Much has been written on that incident and its resultant impacts on the industry. Jaehong Park says that at this early stage, there is not much he can say about the fires. LG ES is “working closely” with Vistra Energy, the project’s owner—which has just written down the value of the project by US$400 million.
“The first priority is to manage the site safely and make sure that environmentally, it is okay. Based on the short-term analysis, the result was good. The air was okay, the soil was okay, and the water was okay. We are working on the long-term impact as well,” Park tells ESN Premium.
“We will come up with some more details sometime soon, but the root cause analysis is under investigation. After the event, we had a stakeholder meeting, including many customers, suppliers and state governments,” Park says.
He claims the stakeholders are “all on the same page” that if a thermal incident does occur at any site again in future, the right regulations, policies and technologies need to be in place to mitigate the risk, to ensure it does not propagate and escalate a thermal runaway into a major fire.
He says many lessons have been learned from experience to date, noting that when the grid-connected BESS industry was getting started, “there was no regulation at all.”
“We just developed what we needed to develop. Later there was UL9540 and NFPA 855, then Fire Codes and Building Codes got involved.”
That evolution continues, with the coming of large-scale fire testing (LSFT). Several BESS manufacturers and integrators have carried out LSFT voluntarily, but it will become a requirement from the 2026 edition of NFPA 855.
“The recent projects that we already deployed are all complying with the large-scale fire test protocol. LSFT protocol means that we burn one single entire container with fully populated batteries inside and then see where there is an explosion or fire propagation to the next containers. There shouldn’t be an explosion; there shouldn’t be propagation.”
Once modular system designs become standardised, and LSFT becomes mandatory, the risk of any incident affecting more than one container on a site becomes minimal, which is the direction the industry needs to go in, Park says.
LG ES sees weight as limiting factor to energy density increases
Finally, speaking of the directions the industry is taking, we ask Jaehon Park for his views on the growing focus on increasing energy density and the corresponding numbers of OEMs producing much larger format battery cells.
“There are a lot of companies, especially in China, that came up with 500Ah and 1000Ah cells because of the density, but I think that now, the focus is not on the density for pouch-type cells [for us].”

Park says that LG ES is working on a 60A cell, which is roughly equivalent to 300Ah-320Ah, around double that of a prismatic cell.
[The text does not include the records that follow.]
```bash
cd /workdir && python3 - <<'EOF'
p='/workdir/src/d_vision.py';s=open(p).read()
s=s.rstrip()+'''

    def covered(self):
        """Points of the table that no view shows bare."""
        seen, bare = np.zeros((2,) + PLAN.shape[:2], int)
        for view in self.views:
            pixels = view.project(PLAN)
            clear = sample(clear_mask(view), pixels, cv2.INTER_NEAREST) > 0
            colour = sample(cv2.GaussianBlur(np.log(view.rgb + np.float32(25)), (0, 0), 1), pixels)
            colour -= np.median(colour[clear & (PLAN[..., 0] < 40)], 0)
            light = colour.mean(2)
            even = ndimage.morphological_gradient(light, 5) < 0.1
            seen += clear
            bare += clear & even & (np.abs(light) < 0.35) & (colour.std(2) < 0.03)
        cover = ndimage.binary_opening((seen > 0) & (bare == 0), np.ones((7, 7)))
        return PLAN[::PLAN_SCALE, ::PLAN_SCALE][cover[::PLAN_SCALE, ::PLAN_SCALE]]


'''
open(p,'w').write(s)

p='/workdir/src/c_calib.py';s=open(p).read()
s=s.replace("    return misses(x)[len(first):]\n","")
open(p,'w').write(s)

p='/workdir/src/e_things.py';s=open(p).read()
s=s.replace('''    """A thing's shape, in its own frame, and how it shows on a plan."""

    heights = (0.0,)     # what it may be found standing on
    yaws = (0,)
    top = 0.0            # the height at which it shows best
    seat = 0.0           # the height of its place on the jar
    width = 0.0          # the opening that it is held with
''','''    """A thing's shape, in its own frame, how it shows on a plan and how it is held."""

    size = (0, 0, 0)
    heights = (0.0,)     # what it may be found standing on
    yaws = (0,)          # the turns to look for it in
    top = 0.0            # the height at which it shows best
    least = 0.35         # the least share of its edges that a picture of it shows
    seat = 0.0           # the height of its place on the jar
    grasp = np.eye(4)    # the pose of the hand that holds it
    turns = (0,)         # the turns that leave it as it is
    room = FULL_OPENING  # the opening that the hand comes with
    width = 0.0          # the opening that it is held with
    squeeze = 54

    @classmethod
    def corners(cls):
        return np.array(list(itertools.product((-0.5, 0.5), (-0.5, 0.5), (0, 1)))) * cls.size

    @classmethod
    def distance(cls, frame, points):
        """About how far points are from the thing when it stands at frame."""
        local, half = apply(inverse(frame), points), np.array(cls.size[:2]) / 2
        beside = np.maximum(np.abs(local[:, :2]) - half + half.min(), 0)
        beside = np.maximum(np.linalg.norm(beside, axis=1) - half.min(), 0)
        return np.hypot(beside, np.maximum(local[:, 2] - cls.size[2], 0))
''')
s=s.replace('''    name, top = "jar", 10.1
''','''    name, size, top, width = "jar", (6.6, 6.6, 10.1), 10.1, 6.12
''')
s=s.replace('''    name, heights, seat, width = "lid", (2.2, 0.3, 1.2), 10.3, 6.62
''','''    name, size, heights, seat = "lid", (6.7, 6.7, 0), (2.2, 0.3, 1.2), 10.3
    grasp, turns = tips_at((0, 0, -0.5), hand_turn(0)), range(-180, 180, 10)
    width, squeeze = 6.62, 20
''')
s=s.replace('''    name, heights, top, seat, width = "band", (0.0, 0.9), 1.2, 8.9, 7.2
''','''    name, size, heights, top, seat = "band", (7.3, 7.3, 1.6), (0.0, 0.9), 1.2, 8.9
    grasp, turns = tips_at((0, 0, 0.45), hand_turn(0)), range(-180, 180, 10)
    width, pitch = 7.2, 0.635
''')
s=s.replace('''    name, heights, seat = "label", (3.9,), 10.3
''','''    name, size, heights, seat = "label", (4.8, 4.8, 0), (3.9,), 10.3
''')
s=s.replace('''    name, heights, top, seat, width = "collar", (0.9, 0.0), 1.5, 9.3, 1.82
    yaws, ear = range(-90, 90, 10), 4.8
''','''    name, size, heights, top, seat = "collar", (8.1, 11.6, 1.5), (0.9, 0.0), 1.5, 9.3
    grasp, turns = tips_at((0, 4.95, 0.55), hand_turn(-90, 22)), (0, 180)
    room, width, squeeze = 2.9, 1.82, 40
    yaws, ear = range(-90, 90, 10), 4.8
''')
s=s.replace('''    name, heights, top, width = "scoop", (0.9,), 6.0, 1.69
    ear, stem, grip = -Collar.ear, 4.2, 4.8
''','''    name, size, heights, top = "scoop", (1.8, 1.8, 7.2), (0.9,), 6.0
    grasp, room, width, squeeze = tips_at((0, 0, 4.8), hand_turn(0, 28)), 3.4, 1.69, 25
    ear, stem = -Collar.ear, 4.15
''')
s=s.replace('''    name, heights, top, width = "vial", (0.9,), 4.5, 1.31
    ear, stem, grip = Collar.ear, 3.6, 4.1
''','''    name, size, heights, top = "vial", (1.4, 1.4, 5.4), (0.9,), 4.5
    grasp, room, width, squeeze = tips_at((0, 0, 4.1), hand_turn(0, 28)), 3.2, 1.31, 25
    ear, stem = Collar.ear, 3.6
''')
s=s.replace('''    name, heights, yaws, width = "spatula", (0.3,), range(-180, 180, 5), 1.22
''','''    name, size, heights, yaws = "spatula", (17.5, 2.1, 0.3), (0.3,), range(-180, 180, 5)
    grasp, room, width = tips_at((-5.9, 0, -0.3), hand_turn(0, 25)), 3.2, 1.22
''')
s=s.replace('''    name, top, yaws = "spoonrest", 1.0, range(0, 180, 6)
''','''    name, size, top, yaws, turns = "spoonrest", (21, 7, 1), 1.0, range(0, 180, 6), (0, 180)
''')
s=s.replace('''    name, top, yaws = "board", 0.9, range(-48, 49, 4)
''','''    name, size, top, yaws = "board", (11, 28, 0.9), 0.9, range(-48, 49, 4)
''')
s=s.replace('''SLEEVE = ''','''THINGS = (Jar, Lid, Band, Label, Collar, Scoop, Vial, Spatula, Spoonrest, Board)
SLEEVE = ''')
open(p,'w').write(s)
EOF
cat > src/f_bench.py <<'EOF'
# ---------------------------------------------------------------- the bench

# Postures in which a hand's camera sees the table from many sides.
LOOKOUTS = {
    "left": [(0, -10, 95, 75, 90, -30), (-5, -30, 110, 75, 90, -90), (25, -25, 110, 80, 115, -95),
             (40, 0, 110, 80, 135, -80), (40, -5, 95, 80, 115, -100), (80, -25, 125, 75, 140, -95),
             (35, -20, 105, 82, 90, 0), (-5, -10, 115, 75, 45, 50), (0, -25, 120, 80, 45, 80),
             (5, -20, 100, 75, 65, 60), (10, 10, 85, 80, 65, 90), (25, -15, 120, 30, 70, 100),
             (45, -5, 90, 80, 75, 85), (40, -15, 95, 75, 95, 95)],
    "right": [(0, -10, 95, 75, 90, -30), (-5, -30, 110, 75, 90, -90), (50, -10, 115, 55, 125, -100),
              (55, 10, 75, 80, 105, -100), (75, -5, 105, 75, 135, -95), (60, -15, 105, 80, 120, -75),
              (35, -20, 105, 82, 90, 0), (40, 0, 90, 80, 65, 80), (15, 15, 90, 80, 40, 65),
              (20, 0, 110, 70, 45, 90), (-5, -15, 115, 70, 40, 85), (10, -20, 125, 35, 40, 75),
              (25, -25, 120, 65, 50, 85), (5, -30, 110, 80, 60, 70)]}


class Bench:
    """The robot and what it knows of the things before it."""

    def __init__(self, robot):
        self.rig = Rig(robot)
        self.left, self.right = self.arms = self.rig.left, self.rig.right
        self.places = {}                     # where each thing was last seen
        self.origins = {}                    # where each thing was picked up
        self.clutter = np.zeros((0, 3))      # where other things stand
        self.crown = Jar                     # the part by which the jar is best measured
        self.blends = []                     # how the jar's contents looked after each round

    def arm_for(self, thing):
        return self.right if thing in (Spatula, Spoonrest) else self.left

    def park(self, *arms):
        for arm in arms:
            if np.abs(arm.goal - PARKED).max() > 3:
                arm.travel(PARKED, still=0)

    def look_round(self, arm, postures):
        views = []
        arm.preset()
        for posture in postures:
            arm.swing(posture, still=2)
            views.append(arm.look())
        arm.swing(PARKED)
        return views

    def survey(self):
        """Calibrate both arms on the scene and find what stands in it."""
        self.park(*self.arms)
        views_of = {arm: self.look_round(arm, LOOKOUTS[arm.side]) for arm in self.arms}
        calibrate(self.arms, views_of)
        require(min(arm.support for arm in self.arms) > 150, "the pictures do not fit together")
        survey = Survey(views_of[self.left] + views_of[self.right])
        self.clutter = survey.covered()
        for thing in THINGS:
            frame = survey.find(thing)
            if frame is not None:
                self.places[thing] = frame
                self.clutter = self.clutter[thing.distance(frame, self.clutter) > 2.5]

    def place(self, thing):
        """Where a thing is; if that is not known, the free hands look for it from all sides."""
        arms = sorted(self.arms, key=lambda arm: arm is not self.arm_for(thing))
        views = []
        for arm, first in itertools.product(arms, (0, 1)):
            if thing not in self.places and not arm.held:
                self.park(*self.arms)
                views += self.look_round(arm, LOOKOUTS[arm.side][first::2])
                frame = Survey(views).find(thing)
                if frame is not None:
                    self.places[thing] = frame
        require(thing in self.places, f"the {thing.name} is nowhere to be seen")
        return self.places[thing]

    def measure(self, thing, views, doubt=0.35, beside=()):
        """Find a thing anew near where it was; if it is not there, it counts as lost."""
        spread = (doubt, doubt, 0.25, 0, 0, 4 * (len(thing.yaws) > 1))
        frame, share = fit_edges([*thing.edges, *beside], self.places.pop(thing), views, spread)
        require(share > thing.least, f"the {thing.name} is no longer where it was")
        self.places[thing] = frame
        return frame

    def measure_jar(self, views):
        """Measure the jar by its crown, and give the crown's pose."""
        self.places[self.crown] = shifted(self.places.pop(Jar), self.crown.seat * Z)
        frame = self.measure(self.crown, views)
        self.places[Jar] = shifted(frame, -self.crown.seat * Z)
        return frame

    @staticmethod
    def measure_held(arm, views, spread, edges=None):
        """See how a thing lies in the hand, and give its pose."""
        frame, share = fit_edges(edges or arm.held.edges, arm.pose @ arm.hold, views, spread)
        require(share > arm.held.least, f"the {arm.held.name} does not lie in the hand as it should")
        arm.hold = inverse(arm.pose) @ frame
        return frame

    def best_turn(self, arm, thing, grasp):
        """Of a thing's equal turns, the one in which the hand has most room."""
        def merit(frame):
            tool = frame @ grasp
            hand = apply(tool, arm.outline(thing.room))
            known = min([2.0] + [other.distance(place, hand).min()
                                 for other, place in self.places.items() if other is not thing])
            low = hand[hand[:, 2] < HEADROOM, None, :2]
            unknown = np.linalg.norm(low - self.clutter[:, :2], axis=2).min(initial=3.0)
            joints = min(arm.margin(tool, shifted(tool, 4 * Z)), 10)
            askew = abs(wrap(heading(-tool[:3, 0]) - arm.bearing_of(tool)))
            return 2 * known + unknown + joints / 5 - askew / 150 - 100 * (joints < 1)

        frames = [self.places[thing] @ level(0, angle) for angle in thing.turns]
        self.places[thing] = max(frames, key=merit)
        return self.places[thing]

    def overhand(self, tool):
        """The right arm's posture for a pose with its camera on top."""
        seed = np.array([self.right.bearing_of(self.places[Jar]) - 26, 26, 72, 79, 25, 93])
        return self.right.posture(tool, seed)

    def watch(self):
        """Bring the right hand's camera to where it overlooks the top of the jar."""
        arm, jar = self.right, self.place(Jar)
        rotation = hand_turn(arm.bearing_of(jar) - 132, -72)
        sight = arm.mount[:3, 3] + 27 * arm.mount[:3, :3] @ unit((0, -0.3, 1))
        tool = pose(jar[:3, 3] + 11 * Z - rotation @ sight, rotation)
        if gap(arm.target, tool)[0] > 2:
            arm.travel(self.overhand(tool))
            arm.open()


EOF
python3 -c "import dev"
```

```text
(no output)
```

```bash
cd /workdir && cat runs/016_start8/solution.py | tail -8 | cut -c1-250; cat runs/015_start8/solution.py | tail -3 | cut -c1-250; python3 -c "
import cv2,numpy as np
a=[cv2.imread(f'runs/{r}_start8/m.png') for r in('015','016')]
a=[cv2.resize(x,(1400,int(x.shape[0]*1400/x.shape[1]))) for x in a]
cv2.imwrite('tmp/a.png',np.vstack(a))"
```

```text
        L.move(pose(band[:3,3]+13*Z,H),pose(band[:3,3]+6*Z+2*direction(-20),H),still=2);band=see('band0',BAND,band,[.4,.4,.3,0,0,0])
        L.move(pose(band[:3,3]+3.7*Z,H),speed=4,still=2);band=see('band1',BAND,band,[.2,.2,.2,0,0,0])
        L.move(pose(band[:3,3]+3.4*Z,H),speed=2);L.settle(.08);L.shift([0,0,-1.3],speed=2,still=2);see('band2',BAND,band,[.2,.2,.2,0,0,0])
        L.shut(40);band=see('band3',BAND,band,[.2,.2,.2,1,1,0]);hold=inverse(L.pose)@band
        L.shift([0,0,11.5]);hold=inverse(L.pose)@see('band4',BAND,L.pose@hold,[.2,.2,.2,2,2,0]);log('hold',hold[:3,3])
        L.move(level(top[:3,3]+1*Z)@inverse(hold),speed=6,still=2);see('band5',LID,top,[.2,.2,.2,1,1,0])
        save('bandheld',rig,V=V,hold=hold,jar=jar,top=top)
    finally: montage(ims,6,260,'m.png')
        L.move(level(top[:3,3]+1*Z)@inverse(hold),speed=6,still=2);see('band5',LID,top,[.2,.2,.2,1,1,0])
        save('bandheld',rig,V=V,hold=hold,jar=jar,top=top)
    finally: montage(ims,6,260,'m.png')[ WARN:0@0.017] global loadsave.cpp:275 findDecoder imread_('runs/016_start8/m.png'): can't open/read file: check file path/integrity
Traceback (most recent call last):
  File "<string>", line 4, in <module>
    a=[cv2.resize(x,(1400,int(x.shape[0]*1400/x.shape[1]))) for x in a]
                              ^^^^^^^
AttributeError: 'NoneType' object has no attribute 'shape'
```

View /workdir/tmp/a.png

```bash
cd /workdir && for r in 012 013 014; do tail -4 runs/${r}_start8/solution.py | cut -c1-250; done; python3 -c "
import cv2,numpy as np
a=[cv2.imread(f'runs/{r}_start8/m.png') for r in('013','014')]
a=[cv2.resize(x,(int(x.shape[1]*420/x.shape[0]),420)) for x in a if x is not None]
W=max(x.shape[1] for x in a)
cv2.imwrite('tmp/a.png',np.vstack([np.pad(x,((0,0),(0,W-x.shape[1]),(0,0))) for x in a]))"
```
“I think that’s quite enough. If you look at the enclosure now, the system is modular and fully populated. It has completed the factory acceptance test (FAT) and is then shipped to the site. But there’s also regulation when it comes to transportation. You must be at less than 40 tonnes or thereabouts; otherwise, you cannot transport an enclosure. You need an escort, and you need a special permit to carry such heavy containers,” Park says.
“It’s not a matter of the higher ampere-hour cell. In terms of technology progression, it’s a matter of how we can reduce the weight so that we can have more capacity within one container. LFP technologies in containerised solutions [on the market] are all very similar, at roughly 5MWh to 6MWh capacity, but going forward, the key is how to reduce the weight density. MWh per pound, or MWh per kilogramme, is an important topic from the technology perspective, and it’ll be the next wave of technology innovation.”